Guerrière : David Wnendt (2013)

mars 24, 2013 at 8:11 Laisser un commentaire

GuerrièreDrame, Allemagne

Réalisation : David Wnendt
avec Alina Levshin, Jella Haase

Date de sortie : 27 mars 2013

Distribution : UFO

Inégal et plombé par des facilités scénaristiques grossières Guerrière brille toutefois par l’ambition de son sujet et son univers graphique.

Marisa (étonnante Alna Levshin au jeu très intériorisé), 20 ans fait partie d’un gang néo-nazi du nord de l’Allemagne. Élevée dans la haine de l’autre par un grand père aimant, elle n’a jamais eu à remettre en cause ces préceptes qui rythment son quotidien. Issu d’un milieu populaire, elle n’a pas de rêves, excepté celui d’avoir un enfant avec son homme (partageant les mêmes idéaux qu’elle), pas d’horizons excepté celui du groupe. Au delà de cette frontière, les autres (quels qu’ils soient) sont des ennemis, des barbares. Le talent de David Wnendt consiste alors à mettre en scène les corps qui sédimentent ce groupe (là encore casting remarquable) : tatoués, marqués, rasés, enchaînés à une idéologie, une misère (pas qu’intellectuelle) et un ennui incommensurable. Sa force, il ne les condamne pas mais les montre, en train de vivre, d’évoluer, de se déchirer et de se battre pour exister. En ce sens, la fête dans l’appartement et la virée en voiture constituent deux points d’orgue magistraux de cette réalisation, deux explosions de liberté inattendue.

Guerrière1

Car sans être un film à thèse, Guerrière suit une direction imposée par le cinéaste dès son ouverture. Marisa argumente en voix off les bienfaits essentiels de la démocratie comme meilleur système politique où chacun, chômeur, drogué ou femme de ménage peut faire valoir ses idées. Quel serait alors le sort de celui qui voudrait porter un idéal allant à l’encontre des fondements même du groupe. Serait-il entendu, aidé, valorisé ou écrasé du pied. Jusqu’où est-il prêt à aller pour ses idées ? C’est ce à quoi Marisa va se confronter.

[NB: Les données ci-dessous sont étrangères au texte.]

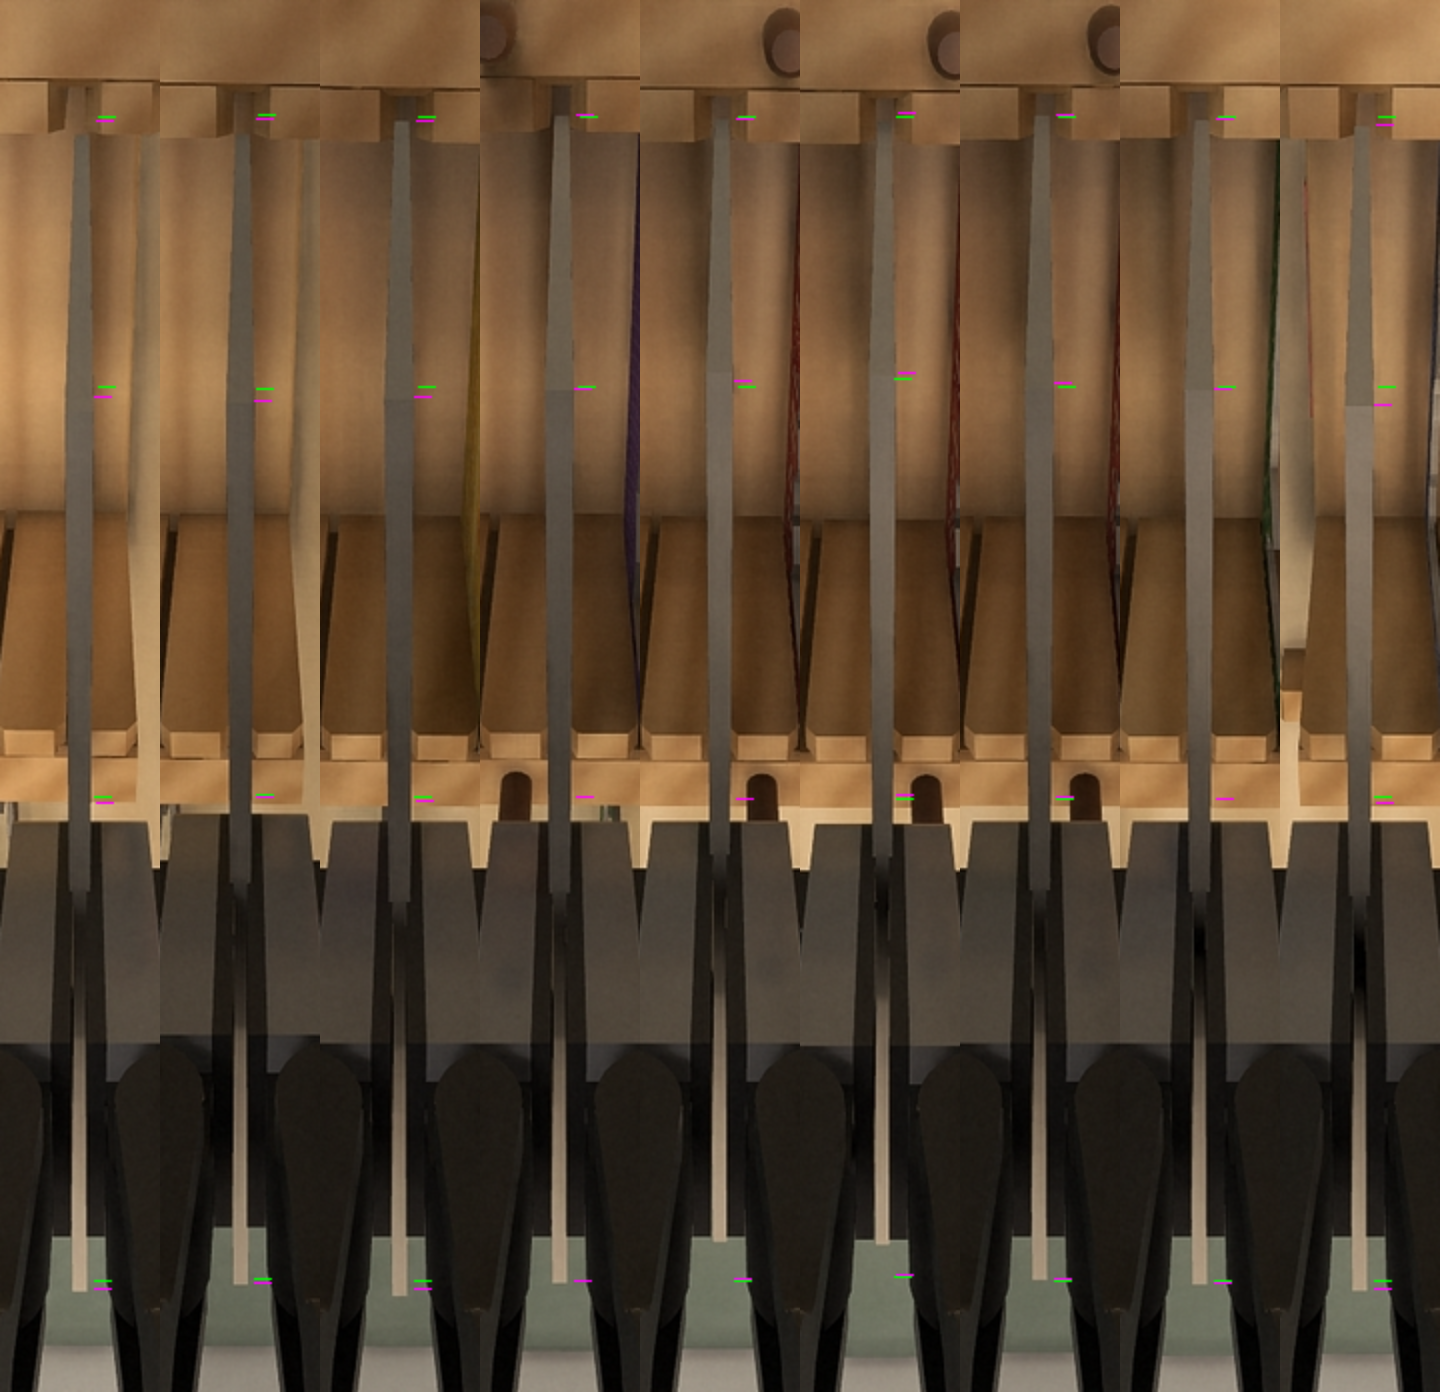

Ce gang néo-nazi incarne alors la représentation la plus caricaturale du totalitarisme. Il sera opposé à des immigrés tout aussi caricaturaux, dans un univers si réduit qu’il ne peut que les pousser à se rencontrer. C’est là que le film pêche et se perd en longueur, enchaînant clichés, raccourcis et images violentes racoleuses (souvent prises au téléphone portable). Trop chaotique, trop scénarisé, le message peine à passer. Un ton plus sec aurait été bienvenu.

A noter que le distributeur, qui n’est pas à un contresens près, propose un dossier pédagogique a étudier en cours d’allemand sur la monté du néo nazisme.